Thursday, September 22, 2011

September 22 - This Publishing Thing is Harder than I Thought

This morning I woke at 6:00 from a stressful dream that involved getting engaged to a man who wouldn't speak to me and swaping places in a speeding car with Jami Jinkins, because she was driving and people were trying to run us off the road.
It was still night, yet I know it was 6:00 and time to get up.
It was hard.
I told myself I could sleep later. That if I kept sleeping now, I would probably only get more sleepy and I'd regret missing all the productive hours. So I got up, made myself peppermint tea and read some of the HTML book (after my Bible, of course.) I did the examples in HTML. My browser wouldn't really display them so it was hard to check my work, even the stuff that looked just like the example. Not sure what's going on there. Then I ran the grammar check through "Across the Distance" - yeah, I know I should have done that before but I forgot it existed. It's a lovely tool despite having to run it through all the stuff it gets wrong or you want to keep. Then I found every "and" in the entire book and made sure the comma was in the right place. It took all morning for those two tasks and I scarecely got through before I was falling asleep in the chair. I lay (whoops, I mean 'lied') down for a few minutes and only got dizzy for my troubles. I loaded "Swing" only my kindle to look over. I helped clean the house. I started laundry since I'm down to wearing my "Lion King" production shirt and Christmas socks...

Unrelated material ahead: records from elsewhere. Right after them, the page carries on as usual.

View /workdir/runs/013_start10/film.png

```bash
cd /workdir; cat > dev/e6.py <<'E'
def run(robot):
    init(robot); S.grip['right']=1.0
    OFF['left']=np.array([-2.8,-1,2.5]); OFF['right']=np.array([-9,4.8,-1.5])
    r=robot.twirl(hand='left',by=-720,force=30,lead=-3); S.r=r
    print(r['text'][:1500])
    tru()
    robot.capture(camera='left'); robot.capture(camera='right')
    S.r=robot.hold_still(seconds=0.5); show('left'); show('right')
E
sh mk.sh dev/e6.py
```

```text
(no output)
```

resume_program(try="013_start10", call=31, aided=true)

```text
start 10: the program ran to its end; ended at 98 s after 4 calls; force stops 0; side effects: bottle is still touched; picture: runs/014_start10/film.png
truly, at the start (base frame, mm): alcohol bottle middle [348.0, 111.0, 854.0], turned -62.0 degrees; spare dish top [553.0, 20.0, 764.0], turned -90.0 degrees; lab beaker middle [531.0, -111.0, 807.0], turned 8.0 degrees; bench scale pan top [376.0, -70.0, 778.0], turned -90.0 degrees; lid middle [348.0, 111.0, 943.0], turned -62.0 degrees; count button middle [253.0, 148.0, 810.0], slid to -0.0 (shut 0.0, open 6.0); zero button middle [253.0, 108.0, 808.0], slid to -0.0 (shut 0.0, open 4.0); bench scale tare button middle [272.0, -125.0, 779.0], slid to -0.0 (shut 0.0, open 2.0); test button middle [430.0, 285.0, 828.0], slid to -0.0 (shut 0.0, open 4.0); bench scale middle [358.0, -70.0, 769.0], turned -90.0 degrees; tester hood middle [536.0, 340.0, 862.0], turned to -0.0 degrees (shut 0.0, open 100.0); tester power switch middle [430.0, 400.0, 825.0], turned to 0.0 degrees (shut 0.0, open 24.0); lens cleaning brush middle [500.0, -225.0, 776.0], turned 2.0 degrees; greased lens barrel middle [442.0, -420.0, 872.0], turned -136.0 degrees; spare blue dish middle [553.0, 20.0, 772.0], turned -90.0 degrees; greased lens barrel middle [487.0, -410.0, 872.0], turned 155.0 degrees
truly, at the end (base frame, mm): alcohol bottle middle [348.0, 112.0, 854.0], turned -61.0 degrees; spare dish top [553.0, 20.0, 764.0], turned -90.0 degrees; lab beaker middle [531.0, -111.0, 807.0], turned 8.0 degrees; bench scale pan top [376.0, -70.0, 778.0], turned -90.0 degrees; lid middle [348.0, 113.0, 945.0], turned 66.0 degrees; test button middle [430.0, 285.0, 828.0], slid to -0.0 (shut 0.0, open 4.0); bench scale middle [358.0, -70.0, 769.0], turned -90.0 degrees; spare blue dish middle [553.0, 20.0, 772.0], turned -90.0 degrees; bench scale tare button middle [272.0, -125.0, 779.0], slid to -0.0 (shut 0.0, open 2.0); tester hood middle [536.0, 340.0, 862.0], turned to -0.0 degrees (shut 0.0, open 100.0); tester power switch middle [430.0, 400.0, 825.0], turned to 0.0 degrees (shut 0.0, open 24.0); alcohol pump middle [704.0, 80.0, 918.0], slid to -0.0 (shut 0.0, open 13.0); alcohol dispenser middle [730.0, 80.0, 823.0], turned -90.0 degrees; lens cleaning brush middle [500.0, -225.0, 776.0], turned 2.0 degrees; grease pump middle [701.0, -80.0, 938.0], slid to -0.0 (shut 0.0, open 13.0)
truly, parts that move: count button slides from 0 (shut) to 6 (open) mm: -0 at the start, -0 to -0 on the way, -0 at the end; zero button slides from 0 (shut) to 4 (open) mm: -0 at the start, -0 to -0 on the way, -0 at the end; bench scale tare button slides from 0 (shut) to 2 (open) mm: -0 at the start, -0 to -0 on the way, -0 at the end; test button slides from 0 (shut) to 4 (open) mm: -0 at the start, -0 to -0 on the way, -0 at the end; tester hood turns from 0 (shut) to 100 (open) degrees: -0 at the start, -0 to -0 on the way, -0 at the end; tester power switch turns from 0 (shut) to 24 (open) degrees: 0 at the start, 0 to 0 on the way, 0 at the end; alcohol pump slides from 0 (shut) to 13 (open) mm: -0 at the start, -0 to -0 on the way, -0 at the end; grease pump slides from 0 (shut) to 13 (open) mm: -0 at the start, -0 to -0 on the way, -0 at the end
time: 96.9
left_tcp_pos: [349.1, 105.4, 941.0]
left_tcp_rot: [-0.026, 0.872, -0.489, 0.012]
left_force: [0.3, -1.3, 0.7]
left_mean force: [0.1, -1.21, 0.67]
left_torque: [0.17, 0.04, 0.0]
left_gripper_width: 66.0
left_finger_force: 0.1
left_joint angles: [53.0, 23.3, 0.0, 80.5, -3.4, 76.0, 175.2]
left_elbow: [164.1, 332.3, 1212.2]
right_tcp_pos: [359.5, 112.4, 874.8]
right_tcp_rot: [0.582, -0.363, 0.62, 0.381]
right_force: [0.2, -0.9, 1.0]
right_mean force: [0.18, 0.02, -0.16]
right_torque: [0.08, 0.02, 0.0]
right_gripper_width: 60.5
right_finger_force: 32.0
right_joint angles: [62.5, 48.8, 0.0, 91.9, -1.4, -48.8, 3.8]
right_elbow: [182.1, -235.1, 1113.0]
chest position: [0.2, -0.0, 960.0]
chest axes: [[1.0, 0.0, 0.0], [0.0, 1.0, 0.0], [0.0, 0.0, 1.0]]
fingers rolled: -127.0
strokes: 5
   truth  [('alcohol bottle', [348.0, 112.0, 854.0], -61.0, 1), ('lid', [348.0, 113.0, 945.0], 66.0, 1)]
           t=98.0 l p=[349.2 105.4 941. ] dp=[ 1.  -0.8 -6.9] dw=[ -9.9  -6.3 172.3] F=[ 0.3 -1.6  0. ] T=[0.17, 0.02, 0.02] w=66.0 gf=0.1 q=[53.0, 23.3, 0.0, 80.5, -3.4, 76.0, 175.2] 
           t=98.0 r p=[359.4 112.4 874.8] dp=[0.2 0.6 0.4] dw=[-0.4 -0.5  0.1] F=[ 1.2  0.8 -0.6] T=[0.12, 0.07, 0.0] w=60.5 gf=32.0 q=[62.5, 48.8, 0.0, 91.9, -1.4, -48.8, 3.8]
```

I planted the sprouts. I tried to organize the rest of my life with varying degrees of success. It seems I'm waiting on lots of things before I can go forward. Right now I can really only do the editing and the more I review and remember grammar rules, the more paranoid I get. How will I know when it's ready?
Should I take "Across the Distance" down for minor edits? What do I do???
I don't know. I'll keep learning and improving but eventually I'm just going to have to allow the fact that my first novels aren't going to be as good as my last. Still, I do want to be as professional as I can.
Speaking of which.
Pop and I have a new brainstorm to get a external hard drive. On this external hard drive, I'm going to locate and store a novel organizing program, the best editing program I can download, and Grandma the same graphics/layout program that the publisher used for "Secret of Sentarra" - wish I would have known that then. So when this hard drive comes in the mail and we manage to get all these programs onto it, I'm going to have a novel-factory and HOPEFULLY by then I'll have figured out a good system so I won't have to do things like - edit a book again, and then reformat it for kindle and then figure out what size the cover has to be NOW that I've cut out the first chapter... la la la.
Now. If I can just figure out the best and quickest way to become a good editor.
But do I focus all day on one aspect, like editing? Or do I edit one book and begin plotting another and work on formatting a third? Which would be more efficient? Which would be diverse enough to keep my brain from going on auto-pilot? I dunno....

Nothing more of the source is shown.